Phenotypic Characterization of Human CD4+ Regulatory T Cells Obtained from Cutaneous Dinitrochlorobenzene-Induced Delayed Type Hypersensitivity Reactions

In this study, we describe the generation and characterization of cloned human CD4 + T lymphocyte populations that have infiltrated into cutaneous, 2,4-dinitrochlorobenzene-induced delayed type hypersensitivity reactions in healthy human subjects. It is shown that, in addition to T helper type 1 clones, elevated numbers of regulatory T clones, producing high levels of interleukin-10 and interleukin-5, but no measurable interleukin-4, were isolated from delayed type hypersensitivity reactions in four of six donors. A subsequent challenge with 2,4-dinitrochlorobenzene of two donors from whom only few interleukin-10-producing T cell clones had been generated after primary challenge, resulted in a decrease in the frequency of T helper type 1 clones and a strong increase in the number of interleukin-10-producing T helper type 2 and regulatory T clones.
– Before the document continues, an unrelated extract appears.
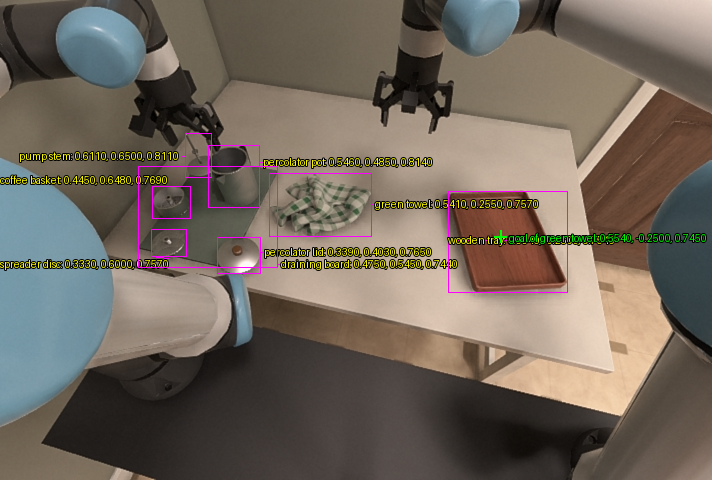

Culture supernatants from the latter cells, activated with anti-CD3 and anti-CD28 monoclonal antibody, inhibited alloantigen-mediated T cell proliferation which was, partly dependent on interleukin-10, and independent of transforming growth factor-β. In addition, dendritic cells generated in vitro in the presence of these culture supernatants were impaired in their ability to induce alloantigen-induced proliferative responses. Differential expression of transcripts for the T1/ST2 molecule enabled a phenotypic distinction between resting regulatory T cells and T helper type 2 cells, but not between regulatory T cells and T helper type 1 cells. This experimental model provides a useful tool to isolate human inflammatory and anti-inflammatory T cell subpopulations and, furthermore, enables the study of the kinetics of their appearance into delayed type hypersensitivity reactions.